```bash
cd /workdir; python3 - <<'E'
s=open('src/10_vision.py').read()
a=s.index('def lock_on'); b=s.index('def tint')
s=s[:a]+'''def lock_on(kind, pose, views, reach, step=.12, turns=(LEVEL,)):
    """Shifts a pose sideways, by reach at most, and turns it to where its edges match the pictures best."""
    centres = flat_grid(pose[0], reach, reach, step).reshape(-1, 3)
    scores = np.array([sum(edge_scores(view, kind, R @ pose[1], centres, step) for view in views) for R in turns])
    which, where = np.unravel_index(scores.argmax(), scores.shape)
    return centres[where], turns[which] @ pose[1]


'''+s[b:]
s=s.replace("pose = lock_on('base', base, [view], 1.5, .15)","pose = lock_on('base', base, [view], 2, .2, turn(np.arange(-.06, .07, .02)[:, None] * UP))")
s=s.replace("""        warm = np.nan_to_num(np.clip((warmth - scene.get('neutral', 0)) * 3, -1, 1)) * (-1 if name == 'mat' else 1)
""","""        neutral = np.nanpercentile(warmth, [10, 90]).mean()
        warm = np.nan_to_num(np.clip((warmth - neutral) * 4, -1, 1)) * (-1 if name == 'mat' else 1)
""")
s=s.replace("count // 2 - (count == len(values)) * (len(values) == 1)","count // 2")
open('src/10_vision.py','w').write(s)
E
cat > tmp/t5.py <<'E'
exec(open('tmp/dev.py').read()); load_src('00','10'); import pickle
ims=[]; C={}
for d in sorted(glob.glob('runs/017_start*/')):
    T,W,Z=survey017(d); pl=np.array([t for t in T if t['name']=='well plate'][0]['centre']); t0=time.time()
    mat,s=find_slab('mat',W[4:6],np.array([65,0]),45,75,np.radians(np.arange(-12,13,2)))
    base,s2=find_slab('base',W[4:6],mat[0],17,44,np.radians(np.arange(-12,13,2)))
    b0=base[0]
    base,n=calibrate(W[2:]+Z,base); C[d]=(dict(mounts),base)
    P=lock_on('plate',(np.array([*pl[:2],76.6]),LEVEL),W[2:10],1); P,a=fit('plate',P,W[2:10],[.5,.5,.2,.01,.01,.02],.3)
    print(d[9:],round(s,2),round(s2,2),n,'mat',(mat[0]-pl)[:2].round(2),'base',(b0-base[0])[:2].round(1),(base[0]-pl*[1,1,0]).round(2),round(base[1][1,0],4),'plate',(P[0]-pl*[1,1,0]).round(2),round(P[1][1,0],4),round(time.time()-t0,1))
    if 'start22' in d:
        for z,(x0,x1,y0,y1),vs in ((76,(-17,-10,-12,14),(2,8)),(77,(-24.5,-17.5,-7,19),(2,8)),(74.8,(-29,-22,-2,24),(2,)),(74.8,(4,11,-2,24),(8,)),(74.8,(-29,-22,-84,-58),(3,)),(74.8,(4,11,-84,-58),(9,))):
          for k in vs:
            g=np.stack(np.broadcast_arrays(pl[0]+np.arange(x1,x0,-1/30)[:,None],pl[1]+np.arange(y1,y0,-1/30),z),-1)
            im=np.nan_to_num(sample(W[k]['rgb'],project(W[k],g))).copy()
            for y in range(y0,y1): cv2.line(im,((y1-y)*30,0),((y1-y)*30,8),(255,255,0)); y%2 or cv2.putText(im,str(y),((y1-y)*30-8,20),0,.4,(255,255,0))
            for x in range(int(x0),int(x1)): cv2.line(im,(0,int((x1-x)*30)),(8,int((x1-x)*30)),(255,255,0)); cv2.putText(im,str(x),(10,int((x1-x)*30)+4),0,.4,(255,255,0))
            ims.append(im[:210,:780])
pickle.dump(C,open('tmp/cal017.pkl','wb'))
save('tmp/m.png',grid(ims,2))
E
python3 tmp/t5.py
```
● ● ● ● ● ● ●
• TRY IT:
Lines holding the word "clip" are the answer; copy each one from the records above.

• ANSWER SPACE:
s=s.replace("""        warm = np.nan_to_num(np.clip((warmth - scene.get('neutral', 0)) * 3, -1, 1)) * (-1 if name == 'mat' else 1)
        warm = np.nan_to_num(np.clip((warmth - neutral) * 4, -1, 1)) * (-1 if name == 'mat' else 1)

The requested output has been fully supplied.